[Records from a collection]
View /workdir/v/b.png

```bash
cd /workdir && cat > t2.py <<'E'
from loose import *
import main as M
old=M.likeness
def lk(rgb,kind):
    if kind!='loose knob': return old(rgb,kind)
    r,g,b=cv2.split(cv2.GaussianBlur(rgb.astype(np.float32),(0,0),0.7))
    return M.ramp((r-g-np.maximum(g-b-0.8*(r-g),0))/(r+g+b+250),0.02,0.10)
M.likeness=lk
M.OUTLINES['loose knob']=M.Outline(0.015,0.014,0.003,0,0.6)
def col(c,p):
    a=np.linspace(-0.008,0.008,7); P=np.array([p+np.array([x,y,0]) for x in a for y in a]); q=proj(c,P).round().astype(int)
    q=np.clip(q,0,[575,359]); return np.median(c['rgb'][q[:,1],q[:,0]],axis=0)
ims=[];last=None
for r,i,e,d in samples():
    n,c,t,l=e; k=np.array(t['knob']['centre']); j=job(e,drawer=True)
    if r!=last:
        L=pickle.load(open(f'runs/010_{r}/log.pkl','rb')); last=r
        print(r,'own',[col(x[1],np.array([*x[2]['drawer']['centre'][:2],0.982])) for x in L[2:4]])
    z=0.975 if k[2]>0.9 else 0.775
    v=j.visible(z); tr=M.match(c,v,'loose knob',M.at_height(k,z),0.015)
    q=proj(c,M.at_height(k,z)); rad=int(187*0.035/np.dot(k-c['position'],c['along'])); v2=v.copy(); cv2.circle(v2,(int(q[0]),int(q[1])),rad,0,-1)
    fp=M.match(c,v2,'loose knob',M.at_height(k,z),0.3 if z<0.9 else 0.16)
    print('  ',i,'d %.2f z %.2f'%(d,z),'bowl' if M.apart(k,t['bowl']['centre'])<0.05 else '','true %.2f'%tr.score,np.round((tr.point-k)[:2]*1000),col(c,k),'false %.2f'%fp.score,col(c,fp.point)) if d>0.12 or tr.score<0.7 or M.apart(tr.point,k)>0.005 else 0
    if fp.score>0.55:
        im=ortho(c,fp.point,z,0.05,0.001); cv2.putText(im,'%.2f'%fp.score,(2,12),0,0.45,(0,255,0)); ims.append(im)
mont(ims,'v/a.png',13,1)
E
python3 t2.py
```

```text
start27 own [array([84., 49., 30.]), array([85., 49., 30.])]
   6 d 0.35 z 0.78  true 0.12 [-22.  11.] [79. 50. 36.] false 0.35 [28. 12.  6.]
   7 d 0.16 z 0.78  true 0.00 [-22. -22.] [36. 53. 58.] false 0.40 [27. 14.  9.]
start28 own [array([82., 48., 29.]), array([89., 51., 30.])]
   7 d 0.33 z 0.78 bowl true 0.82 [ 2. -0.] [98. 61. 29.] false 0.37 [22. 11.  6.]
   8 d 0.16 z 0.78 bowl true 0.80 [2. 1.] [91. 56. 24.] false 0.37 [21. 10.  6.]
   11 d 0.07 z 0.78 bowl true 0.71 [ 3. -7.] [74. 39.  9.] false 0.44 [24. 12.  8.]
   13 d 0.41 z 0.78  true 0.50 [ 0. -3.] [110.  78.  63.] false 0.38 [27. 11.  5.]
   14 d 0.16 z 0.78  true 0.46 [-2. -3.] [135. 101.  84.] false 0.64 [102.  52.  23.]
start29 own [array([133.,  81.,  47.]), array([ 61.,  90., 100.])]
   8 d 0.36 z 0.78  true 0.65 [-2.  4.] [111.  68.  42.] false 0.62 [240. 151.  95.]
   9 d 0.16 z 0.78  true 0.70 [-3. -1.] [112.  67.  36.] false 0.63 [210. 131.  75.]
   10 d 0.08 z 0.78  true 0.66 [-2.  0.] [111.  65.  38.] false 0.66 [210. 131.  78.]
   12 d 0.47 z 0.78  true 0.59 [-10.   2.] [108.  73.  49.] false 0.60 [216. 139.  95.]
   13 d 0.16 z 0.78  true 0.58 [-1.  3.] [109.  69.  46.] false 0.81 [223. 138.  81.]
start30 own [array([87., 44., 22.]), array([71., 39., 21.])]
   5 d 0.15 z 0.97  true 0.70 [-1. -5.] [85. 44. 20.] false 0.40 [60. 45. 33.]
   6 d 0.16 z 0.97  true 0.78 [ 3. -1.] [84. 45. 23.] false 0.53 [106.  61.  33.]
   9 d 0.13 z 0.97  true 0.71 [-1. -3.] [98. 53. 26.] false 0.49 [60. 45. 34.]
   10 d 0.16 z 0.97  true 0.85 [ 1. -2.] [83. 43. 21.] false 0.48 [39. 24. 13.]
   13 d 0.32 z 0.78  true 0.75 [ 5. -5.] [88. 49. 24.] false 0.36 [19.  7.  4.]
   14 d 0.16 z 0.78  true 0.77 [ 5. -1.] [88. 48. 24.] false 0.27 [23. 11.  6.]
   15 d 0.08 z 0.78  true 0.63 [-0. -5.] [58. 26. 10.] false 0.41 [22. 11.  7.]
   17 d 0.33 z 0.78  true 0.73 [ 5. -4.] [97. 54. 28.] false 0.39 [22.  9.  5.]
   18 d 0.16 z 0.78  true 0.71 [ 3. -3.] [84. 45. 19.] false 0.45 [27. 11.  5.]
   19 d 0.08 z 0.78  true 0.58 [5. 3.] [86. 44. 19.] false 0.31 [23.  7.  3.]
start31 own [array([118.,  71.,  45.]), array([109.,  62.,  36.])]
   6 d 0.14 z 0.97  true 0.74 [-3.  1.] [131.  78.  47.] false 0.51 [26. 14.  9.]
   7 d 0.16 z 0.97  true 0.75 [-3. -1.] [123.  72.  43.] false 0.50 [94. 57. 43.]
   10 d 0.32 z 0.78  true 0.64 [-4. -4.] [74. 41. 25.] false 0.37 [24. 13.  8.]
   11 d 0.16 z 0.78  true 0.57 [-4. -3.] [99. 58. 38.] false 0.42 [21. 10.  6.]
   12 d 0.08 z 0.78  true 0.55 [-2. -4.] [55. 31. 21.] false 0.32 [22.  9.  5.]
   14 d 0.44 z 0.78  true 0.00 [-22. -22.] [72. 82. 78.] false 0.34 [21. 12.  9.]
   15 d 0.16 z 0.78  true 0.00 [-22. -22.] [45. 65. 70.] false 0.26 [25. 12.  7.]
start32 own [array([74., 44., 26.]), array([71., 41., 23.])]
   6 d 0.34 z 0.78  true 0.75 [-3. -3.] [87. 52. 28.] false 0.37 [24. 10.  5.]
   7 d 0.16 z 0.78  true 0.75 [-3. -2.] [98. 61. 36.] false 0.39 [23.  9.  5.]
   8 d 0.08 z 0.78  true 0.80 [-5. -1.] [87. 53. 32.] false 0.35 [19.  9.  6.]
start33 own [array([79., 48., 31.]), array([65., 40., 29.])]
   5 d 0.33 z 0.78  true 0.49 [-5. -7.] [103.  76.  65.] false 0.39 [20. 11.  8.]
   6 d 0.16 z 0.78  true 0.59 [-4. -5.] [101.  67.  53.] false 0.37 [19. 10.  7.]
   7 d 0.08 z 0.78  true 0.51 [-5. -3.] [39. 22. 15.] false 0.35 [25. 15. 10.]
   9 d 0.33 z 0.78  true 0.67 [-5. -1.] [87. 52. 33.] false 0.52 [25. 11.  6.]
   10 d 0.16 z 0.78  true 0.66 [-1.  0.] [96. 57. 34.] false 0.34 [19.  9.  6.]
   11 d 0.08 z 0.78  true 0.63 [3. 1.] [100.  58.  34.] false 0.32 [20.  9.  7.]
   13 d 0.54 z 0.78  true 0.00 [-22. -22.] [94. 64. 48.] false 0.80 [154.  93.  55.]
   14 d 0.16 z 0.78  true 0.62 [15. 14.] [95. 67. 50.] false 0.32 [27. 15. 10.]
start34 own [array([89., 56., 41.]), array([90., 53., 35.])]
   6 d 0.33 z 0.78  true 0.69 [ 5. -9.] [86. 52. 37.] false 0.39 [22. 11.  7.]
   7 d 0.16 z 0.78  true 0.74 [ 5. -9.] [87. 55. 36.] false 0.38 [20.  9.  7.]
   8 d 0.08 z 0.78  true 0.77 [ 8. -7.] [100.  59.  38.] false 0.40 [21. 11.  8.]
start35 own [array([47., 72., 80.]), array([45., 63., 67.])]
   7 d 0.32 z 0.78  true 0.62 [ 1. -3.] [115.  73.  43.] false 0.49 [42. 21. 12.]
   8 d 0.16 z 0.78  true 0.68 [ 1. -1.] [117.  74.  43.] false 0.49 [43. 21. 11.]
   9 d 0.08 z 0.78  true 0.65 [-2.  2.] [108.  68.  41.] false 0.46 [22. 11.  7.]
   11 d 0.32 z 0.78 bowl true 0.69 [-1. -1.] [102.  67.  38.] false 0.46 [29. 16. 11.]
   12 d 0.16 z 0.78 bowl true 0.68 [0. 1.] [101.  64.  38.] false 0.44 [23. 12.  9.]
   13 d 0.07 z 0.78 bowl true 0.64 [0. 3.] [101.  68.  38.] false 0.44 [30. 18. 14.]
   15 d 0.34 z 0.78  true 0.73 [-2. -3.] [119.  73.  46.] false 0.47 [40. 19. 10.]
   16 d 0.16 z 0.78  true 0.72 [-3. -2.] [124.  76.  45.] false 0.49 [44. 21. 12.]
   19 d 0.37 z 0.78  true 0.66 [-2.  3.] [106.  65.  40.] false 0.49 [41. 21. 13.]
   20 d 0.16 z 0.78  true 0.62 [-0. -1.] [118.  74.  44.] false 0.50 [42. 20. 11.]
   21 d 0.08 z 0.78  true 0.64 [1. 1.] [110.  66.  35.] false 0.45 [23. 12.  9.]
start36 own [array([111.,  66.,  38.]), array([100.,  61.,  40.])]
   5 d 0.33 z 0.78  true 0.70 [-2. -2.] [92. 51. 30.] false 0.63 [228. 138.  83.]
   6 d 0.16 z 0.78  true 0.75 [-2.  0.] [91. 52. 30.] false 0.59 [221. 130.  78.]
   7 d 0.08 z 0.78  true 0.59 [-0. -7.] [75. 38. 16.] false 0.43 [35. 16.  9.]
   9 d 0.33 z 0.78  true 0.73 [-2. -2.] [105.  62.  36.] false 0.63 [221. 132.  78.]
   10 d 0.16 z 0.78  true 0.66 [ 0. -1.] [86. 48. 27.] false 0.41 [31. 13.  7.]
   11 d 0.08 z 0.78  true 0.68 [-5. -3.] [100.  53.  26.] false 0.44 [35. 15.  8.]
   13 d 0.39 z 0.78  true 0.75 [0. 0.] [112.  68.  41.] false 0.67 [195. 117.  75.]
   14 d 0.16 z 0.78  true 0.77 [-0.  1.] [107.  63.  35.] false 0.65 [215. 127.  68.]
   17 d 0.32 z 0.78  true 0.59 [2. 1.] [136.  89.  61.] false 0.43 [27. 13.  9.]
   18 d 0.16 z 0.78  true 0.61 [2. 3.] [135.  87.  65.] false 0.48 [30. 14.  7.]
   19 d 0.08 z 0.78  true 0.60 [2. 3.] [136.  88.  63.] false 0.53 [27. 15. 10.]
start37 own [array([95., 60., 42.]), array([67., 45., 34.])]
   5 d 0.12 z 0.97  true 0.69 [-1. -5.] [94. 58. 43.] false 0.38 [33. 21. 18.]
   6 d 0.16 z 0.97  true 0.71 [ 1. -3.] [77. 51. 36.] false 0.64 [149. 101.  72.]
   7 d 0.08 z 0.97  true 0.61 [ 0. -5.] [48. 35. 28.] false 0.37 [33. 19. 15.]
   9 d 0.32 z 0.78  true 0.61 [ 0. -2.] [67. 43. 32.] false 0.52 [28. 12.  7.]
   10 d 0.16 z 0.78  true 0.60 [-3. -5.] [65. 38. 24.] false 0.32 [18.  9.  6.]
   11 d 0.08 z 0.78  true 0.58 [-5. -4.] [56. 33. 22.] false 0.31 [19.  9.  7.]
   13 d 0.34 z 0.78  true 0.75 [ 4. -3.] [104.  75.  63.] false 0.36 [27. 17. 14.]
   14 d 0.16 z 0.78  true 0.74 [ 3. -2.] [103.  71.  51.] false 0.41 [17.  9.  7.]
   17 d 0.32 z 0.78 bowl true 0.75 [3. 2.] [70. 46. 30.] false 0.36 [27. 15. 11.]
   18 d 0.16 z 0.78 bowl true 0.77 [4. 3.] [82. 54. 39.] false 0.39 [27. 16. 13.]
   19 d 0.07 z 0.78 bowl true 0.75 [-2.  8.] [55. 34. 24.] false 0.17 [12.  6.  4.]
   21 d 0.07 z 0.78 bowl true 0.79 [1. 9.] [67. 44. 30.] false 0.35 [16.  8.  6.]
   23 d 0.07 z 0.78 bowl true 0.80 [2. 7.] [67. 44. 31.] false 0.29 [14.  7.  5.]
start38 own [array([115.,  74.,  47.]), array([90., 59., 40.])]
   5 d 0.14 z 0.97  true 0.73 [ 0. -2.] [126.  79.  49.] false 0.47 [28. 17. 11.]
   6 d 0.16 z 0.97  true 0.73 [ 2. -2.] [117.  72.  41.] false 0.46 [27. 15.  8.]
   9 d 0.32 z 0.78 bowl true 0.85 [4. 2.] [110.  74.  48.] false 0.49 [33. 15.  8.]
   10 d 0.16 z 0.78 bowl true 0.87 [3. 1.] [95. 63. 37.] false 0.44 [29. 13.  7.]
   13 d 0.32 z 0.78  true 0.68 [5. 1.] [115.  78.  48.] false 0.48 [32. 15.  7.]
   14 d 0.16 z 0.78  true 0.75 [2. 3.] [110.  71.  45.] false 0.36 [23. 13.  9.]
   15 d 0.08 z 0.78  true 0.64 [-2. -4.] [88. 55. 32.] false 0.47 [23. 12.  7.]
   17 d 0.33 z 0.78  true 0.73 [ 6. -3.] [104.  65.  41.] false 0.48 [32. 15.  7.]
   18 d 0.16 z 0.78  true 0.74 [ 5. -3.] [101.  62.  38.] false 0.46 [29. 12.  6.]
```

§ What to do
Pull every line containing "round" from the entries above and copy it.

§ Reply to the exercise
    a=np.linspace(-0.008,0.008,7); P=np.array([p+np.array([x,y,0]) for x in a for y in a]); q=proj(c,P).round().astype(int)
    print('  ',i,'d %.2f z %.2f'%(d,z),'bowl' if M.apart(k,t['bowl']['centre'])<0.05 else '','true %.2f'%tr.score,np.round((tr.point-k)[:2]*1000),col(c,k),'false %.2f'%fp.score,col(c,fp.point)) if d>0.12 or tr.score<0.7 or M.apart(tr.point,k)>0.005 else 0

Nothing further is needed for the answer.